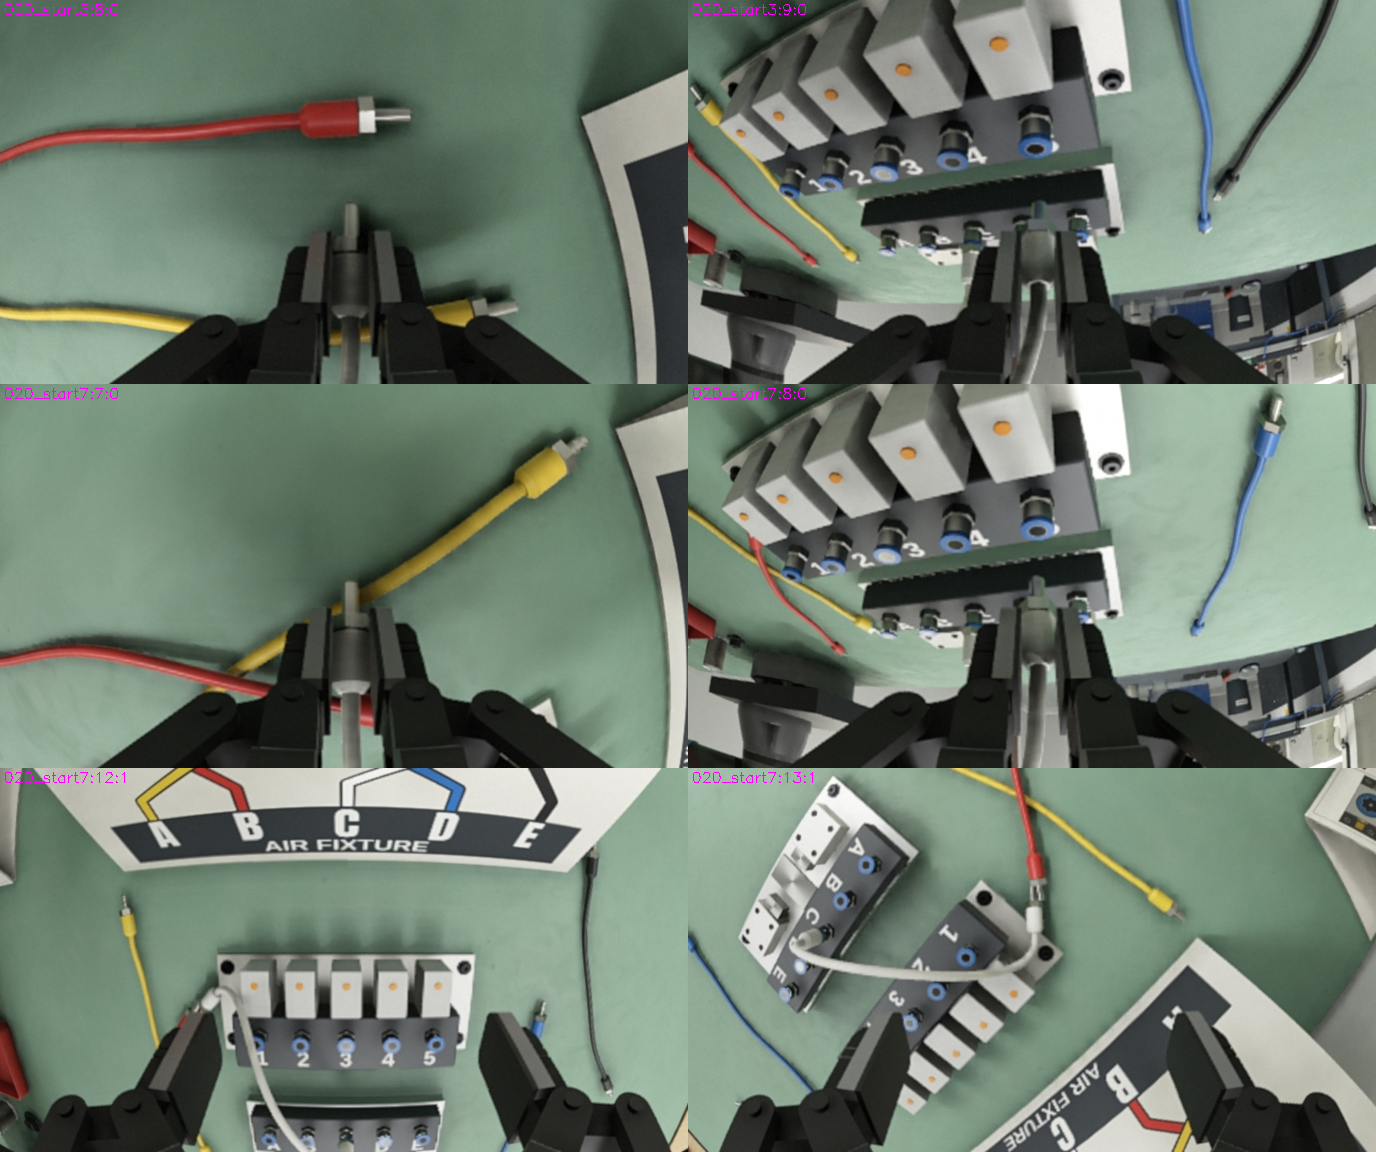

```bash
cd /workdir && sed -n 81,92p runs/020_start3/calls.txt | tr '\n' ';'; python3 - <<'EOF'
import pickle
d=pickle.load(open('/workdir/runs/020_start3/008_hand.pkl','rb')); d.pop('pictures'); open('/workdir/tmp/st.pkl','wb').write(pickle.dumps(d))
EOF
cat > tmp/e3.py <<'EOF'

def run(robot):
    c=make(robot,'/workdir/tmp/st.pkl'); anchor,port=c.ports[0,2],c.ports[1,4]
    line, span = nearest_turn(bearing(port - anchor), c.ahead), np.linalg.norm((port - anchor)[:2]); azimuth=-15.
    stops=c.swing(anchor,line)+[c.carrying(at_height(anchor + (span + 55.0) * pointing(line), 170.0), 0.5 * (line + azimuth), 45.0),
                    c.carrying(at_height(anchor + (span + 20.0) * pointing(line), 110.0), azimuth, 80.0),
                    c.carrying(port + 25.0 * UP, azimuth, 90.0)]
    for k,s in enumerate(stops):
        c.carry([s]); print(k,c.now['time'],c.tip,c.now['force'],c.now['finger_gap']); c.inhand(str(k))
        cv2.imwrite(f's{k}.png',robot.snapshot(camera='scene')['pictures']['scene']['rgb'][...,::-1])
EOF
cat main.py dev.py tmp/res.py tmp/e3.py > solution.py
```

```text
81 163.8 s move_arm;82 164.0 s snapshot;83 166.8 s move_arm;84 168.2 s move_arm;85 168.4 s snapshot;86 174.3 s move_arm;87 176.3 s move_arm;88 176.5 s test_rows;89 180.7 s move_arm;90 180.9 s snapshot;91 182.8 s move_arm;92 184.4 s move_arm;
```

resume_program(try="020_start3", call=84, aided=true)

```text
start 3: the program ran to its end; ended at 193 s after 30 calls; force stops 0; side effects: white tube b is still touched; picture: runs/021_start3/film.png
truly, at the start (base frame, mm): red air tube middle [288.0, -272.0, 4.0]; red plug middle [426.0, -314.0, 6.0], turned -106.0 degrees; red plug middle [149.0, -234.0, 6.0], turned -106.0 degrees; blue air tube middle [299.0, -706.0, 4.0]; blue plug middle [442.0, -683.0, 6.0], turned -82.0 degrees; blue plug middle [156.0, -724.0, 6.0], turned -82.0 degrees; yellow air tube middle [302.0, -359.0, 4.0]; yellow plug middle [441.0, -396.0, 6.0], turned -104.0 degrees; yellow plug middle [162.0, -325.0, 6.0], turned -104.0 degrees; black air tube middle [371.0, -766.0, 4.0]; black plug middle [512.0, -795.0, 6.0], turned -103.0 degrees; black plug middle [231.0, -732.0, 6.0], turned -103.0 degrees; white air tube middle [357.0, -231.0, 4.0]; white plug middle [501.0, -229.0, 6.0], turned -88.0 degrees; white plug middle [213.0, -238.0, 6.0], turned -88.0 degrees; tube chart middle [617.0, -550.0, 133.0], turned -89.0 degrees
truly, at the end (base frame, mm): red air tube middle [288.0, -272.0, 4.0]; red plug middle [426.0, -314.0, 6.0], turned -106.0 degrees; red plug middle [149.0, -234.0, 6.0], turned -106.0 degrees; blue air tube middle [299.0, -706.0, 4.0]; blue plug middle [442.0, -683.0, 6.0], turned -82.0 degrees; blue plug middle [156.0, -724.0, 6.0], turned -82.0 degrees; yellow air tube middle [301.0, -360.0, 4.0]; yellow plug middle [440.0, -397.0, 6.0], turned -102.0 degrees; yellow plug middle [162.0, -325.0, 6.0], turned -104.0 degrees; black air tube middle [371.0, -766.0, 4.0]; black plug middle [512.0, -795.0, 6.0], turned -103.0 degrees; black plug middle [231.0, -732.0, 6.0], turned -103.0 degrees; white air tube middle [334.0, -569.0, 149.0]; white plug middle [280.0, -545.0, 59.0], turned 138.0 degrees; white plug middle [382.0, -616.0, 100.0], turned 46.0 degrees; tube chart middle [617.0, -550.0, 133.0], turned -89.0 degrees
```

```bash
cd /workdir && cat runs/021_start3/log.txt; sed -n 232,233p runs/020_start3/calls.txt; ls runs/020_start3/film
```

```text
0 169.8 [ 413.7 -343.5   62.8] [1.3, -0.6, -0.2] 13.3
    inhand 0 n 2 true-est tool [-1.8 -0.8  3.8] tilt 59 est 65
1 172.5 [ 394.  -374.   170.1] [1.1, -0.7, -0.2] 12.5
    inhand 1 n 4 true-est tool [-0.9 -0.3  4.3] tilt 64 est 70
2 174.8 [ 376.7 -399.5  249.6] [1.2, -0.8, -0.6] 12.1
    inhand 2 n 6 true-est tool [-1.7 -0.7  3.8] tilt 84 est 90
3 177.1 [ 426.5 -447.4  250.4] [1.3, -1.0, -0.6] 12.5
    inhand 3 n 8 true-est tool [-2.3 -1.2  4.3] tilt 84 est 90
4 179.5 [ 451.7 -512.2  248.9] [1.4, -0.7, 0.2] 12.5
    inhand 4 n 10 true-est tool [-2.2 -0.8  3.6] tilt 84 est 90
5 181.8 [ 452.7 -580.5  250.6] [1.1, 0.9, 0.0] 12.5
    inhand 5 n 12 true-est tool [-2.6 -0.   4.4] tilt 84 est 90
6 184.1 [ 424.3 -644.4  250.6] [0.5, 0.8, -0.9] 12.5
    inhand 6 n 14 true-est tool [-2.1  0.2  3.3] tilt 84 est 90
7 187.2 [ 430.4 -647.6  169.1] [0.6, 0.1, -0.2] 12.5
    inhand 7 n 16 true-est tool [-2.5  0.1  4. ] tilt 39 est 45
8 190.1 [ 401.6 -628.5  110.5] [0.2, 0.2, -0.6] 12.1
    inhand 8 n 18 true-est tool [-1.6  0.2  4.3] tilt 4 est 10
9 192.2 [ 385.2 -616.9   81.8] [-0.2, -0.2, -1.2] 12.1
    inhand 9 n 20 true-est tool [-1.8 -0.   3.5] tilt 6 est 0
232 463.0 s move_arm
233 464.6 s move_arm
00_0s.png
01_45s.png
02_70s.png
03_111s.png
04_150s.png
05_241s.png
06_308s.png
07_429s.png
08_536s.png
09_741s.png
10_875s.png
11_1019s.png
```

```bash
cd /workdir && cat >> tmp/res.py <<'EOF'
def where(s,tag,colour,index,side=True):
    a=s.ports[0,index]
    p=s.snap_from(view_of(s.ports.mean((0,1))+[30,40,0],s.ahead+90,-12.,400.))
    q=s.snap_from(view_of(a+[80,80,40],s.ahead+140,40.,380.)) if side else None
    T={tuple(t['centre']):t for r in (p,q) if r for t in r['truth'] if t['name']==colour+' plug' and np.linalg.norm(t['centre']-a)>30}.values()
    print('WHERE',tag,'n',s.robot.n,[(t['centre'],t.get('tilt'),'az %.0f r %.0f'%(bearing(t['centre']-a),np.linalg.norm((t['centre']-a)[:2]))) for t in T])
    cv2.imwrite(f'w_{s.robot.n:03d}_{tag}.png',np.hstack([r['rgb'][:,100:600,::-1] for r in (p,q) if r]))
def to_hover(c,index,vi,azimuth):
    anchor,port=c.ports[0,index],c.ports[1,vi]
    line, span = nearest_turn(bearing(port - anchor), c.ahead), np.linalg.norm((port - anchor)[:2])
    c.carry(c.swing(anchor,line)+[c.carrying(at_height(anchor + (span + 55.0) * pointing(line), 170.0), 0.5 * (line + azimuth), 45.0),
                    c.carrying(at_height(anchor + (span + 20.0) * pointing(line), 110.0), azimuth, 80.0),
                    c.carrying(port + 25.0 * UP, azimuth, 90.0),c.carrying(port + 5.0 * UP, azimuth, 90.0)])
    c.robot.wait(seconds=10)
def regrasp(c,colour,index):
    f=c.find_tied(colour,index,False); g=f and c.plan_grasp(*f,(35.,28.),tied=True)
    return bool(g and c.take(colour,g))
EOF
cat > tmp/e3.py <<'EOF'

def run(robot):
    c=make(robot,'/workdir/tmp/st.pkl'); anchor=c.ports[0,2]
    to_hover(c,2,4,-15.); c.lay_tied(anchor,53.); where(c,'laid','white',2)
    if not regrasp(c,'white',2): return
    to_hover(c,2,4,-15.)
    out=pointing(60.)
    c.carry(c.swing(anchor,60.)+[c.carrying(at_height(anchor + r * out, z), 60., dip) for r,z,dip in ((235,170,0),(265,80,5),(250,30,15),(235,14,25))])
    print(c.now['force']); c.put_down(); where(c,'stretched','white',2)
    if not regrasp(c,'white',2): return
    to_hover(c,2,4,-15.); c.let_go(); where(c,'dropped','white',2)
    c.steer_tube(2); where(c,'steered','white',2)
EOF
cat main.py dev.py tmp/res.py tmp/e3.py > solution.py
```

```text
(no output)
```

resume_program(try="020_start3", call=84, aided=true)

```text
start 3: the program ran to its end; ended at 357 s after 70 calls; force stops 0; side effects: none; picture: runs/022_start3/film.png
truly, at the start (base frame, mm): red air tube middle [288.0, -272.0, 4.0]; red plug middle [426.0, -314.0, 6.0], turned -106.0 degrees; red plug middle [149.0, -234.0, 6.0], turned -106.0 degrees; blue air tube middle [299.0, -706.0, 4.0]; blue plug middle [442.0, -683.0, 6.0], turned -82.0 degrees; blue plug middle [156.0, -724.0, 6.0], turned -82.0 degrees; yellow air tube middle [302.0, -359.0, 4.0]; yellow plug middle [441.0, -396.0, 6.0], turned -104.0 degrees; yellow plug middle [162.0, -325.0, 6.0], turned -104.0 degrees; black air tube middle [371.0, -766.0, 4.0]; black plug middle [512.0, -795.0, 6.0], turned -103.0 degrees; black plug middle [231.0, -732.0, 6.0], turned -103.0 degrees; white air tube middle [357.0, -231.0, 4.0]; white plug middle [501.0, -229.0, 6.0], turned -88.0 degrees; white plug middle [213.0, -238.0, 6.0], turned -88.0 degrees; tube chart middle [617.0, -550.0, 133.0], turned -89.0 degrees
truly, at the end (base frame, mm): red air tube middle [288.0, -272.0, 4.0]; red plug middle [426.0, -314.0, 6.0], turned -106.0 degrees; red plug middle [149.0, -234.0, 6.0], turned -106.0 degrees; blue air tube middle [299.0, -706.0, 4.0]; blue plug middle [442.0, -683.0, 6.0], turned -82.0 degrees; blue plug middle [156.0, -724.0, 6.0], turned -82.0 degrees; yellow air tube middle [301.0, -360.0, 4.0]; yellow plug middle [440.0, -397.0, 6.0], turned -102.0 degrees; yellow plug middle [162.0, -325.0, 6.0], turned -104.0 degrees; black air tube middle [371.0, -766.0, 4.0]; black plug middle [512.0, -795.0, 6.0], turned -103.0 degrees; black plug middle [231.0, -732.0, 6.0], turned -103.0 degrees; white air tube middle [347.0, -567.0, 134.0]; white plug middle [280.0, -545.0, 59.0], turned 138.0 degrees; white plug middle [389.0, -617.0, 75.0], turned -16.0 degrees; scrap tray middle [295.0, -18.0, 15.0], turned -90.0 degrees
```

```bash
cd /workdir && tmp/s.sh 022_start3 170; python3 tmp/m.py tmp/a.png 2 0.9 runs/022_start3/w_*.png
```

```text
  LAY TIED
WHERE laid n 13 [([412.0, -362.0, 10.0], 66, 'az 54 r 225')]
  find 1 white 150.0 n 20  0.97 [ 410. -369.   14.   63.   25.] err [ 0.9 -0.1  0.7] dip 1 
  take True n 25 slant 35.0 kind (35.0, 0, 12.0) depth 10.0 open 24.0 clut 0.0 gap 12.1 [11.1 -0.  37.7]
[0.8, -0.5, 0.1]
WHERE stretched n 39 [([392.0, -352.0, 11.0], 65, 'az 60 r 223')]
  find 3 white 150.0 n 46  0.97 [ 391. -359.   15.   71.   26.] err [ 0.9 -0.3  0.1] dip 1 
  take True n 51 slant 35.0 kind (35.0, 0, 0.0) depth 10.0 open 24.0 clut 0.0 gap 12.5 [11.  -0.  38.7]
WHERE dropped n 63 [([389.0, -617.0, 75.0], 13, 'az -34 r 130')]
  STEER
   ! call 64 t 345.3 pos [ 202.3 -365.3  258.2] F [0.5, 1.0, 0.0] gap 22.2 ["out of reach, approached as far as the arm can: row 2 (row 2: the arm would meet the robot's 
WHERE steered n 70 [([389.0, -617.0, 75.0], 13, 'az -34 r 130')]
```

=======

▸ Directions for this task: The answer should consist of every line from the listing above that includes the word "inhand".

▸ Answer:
        c.carry([s]); print(k,c.now['time'],c.tip,c.now['force'],c.now['finger_gap']); c.inhand(str(k))
    inhand 0 n 2 true-est tool [-1.8 -0.8  3.8] tilt 59 est 65
    inhand 1 n 4 true-est tool [-0.9 -0.3  4.3] tilt 64 est 70
    inhand 2 n 6 true-est tool [-1.7 -0.7  3.8] tilt 84 est 90
    inhand 3 n 8 true-est tool [-2.3 -1.2  4.3] tilt 84 est 90
    inhand 4 n 10 true-est tool [-2.2 -0.8  3.6] tilt 84 est 90
    inhand 5 n 12 true-est tool [-2.6 -0.   4.4] tilt 84 est 90
    inhand 6 n 14 true-est tool [-2.1  0.2  3.3] tilt 84 est 90
    inhand 7 n 16 true-est tool [-2.5  0.1  4. ] tilt 39 est 45
    inhand 8 n 18 true-est tool [-1.6  0.2  4.3] tilt 4 est 10
    inhand 9 n 20 true-est tool [-1.8 -0.   3.5] tilt 6 est 0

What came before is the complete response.